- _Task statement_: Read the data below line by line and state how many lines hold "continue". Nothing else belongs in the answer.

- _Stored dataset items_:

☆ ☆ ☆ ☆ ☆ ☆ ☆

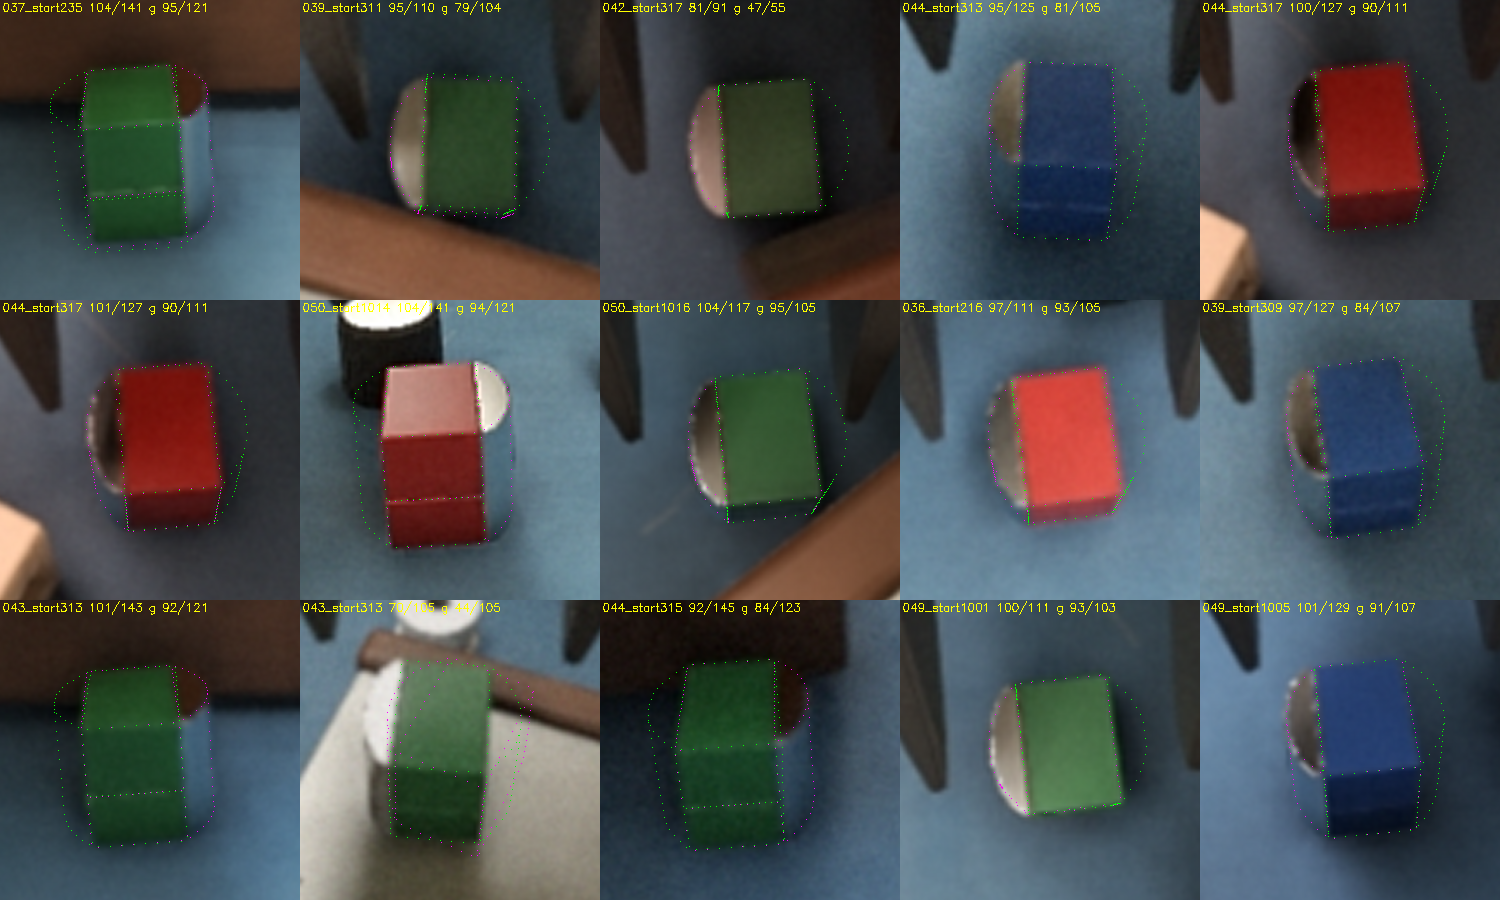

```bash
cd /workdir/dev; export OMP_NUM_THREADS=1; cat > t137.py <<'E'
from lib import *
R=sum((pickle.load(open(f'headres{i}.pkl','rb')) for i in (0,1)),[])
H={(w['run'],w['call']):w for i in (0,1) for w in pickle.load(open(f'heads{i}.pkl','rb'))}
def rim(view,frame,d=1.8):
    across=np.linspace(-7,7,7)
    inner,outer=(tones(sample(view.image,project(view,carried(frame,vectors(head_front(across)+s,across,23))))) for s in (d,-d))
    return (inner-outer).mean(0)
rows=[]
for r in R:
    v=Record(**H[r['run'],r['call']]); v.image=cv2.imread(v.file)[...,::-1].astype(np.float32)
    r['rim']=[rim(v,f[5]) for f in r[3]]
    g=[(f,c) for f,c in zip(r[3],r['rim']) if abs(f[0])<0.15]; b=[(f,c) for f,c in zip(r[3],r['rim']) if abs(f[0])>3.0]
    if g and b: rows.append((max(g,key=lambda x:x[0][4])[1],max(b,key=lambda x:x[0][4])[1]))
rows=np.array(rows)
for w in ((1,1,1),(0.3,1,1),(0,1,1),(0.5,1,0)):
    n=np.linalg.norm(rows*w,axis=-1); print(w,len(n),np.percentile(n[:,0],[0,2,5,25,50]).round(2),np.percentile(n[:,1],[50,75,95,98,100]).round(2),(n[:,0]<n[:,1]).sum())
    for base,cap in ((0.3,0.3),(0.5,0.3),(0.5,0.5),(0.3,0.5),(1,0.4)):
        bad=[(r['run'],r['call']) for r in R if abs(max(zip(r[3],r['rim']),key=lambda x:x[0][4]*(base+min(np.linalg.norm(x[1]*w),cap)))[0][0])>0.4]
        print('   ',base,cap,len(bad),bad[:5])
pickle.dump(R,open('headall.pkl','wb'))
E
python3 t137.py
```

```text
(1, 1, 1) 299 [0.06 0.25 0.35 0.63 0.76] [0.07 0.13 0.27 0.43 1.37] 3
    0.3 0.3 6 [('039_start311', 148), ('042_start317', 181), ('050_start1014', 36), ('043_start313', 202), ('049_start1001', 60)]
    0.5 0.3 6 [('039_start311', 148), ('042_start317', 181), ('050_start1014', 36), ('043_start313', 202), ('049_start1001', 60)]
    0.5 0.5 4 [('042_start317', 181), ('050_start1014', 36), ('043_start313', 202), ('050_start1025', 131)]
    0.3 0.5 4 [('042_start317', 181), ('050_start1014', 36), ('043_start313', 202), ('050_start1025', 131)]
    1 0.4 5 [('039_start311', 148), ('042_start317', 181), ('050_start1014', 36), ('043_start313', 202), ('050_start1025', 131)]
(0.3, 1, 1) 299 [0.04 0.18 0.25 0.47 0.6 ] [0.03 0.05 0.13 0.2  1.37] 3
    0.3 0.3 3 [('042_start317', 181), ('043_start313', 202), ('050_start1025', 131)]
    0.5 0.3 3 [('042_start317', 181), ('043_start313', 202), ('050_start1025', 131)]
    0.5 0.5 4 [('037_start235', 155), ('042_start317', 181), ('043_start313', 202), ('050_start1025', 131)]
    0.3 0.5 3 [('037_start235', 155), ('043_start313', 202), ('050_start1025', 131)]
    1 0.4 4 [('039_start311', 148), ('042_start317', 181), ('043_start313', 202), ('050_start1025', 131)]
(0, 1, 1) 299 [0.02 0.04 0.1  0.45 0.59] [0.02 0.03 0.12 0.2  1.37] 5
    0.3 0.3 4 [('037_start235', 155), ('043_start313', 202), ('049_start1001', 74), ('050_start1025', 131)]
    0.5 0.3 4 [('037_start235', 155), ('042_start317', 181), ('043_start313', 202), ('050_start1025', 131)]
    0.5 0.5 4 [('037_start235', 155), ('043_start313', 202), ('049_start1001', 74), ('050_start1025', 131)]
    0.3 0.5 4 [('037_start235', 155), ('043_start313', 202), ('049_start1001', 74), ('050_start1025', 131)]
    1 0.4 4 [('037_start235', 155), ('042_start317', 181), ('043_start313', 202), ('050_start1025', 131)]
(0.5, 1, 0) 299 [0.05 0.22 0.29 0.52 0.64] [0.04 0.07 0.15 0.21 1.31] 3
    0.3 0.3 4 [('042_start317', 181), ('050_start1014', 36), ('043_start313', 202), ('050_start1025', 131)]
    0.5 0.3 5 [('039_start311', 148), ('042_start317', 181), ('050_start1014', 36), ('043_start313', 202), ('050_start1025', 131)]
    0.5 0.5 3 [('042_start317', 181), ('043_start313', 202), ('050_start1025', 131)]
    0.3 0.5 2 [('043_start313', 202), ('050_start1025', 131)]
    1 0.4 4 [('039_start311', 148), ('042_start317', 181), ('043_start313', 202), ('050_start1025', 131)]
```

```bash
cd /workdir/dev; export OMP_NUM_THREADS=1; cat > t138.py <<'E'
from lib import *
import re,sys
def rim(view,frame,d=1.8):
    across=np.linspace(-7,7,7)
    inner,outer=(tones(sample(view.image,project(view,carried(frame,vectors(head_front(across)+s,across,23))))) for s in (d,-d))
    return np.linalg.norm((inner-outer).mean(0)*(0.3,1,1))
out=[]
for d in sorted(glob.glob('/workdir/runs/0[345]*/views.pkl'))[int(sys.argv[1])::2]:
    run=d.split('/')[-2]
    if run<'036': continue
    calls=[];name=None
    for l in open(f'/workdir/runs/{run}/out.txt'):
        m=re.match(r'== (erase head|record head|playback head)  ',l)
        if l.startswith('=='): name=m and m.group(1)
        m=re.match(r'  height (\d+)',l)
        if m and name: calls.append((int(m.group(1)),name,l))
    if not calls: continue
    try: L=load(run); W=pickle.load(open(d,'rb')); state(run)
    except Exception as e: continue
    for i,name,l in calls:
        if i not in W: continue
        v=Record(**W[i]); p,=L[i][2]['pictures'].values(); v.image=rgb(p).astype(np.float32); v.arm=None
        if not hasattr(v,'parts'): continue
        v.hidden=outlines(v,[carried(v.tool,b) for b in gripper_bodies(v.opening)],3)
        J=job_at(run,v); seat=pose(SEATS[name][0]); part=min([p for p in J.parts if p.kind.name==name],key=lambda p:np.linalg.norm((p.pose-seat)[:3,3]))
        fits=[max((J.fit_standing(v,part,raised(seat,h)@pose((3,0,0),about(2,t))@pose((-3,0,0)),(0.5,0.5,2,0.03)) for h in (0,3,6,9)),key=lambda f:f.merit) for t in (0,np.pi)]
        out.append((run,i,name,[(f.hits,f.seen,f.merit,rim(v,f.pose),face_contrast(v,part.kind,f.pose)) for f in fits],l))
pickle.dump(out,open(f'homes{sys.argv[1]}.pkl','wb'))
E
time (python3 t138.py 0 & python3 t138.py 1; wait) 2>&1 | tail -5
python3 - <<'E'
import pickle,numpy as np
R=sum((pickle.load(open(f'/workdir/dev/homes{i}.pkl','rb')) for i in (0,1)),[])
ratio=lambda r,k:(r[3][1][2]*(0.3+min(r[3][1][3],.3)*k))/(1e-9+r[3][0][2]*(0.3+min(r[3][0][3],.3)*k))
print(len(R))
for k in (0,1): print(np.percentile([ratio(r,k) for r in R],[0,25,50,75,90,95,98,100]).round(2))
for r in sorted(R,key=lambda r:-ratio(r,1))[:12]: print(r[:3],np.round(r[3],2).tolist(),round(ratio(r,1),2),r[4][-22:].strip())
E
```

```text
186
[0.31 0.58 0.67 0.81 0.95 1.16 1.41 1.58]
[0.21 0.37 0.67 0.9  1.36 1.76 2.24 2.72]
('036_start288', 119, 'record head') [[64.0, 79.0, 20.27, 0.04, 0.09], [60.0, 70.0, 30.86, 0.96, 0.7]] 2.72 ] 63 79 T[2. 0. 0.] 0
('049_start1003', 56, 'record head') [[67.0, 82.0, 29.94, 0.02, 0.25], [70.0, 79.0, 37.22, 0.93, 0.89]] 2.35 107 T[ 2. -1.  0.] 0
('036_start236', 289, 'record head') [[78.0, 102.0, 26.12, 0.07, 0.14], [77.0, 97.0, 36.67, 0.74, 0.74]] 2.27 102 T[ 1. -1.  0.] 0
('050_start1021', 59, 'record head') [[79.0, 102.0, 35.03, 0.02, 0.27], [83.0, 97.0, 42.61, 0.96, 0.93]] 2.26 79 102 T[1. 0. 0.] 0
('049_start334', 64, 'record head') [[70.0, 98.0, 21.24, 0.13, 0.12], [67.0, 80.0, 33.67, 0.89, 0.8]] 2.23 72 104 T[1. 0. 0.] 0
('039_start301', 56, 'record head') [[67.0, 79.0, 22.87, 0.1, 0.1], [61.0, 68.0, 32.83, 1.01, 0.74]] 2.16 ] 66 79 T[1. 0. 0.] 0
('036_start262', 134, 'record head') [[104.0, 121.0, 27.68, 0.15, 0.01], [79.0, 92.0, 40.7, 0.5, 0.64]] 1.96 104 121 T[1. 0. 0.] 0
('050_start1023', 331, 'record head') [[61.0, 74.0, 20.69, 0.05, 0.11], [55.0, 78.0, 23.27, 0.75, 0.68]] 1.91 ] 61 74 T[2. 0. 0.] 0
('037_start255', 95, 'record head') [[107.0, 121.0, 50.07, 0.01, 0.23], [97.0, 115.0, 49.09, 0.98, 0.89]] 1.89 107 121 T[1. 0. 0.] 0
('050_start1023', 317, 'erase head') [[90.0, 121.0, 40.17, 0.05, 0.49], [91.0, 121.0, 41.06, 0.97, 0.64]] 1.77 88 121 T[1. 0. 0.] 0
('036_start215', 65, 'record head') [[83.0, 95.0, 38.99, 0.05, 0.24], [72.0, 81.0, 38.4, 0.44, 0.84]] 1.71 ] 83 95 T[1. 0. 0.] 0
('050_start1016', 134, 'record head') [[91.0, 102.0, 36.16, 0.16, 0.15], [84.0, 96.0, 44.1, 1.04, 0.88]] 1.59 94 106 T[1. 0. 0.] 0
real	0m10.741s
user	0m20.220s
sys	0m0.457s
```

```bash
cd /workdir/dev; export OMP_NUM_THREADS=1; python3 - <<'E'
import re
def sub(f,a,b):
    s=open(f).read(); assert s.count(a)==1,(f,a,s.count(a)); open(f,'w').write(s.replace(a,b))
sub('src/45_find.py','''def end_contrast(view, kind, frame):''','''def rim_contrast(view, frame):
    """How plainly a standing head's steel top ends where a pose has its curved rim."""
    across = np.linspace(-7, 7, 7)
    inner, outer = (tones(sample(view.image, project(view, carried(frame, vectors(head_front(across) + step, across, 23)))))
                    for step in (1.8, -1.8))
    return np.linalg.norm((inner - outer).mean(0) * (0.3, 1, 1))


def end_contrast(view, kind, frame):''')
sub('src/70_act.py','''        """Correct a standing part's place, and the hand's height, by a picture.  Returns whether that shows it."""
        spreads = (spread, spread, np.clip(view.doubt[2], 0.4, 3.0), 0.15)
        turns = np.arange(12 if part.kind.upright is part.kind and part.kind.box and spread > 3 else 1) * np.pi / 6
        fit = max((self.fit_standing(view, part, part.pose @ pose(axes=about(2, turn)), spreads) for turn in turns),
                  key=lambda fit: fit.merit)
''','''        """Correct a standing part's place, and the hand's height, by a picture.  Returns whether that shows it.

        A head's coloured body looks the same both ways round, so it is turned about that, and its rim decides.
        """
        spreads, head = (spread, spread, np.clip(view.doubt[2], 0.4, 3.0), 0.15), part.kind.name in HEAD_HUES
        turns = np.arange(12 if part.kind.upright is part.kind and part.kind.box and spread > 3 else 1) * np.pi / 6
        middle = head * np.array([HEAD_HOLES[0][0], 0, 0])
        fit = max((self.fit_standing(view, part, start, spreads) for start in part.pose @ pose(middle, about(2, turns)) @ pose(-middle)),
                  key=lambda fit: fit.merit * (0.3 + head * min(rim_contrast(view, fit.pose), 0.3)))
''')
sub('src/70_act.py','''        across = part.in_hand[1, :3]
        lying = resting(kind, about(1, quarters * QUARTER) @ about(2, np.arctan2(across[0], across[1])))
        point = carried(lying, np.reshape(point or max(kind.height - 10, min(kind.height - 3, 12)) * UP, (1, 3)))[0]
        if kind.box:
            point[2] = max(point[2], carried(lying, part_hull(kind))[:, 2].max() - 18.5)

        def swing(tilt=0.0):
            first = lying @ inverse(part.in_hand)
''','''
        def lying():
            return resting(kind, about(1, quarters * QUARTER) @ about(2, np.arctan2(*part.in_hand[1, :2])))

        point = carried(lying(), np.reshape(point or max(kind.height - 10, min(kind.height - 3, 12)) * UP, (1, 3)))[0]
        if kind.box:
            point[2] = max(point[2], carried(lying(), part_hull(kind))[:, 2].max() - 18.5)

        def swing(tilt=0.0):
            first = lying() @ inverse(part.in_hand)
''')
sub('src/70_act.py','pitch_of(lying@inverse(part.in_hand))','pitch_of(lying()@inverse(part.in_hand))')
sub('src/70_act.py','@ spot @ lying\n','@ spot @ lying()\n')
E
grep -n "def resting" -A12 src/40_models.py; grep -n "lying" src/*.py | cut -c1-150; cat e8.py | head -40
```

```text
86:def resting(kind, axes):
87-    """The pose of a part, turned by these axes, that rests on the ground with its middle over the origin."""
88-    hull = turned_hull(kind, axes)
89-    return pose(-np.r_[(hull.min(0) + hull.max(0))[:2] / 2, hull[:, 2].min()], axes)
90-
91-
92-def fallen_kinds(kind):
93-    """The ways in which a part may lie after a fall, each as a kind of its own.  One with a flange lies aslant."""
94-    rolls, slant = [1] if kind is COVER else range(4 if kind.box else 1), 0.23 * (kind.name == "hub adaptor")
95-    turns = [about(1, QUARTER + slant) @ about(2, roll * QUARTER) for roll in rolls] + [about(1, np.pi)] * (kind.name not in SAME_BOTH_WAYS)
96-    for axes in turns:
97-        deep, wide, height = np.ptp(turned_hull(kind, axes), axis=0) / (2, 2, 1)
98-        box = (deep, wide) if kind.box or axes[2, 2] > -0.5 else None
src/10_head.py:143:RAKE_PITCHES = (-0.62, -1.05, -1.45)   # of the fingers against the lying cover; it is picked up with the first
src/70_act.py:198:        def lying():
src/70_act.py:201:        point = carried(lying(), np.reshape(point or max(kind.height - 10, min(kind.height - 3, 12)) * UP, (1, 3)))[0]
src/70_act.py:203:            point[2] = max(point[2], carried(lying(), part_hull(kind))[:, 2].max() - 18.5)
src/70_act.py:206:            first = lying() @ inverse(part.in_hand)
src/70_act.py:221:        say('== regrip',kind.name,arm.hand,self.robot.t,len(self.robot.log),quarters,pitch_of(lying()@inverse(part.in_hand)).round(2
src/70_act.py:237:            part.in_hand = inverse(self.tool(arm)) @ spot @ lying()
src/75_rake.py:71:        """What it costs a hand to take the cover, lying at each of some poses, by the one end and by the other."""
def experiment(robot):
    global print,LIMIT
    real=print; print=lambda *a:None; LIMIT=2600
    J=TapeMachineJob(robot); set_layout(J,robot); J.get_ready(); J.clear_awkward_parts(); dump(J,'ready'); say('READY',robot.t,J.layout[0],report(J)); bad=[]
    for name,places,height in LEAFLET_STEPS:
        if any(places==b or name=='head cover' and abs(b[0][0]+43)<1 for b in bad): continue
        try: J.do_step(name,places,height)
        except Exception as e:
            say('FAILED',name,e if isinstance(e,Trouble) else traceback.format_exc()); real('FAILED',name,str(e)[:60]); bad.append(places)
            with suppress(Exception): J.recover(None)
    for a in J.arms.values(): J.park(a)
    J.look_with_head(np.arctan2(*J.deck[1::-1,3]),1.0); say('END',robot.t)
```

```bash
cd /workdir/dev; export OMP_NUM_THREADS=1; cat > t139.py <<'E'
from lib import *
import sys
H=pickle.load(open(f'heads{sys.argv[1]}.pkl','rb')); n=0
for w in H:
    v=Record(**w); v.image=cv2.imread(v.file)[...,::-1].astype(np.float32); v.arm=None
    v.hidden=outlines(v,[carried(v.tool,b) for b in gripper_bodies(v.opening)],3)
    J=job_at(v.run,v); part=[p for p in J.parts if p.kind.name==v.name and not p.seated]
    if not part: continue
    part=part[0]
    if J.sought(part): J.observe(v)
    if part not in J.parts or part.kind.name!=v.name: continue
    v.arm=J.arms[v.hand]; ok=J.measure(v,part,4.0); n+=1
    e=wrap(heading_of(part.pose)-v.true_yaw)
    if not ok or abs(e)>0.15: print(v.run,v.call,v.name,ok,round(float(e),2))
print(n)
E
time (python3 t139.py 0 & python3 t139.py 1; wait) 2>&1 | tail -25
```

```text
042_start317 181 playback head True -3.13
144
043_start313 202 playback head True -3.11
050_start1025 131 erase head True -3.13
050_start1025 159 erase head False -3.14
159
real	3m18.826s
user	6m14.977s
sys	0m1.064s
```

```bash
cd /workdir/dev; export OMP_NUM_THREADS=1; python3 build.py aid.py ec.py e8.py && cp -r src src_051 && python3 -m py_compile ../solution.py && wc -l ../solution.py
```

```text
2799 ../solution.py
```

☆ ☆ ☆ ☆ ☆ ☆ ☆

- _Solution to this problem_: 8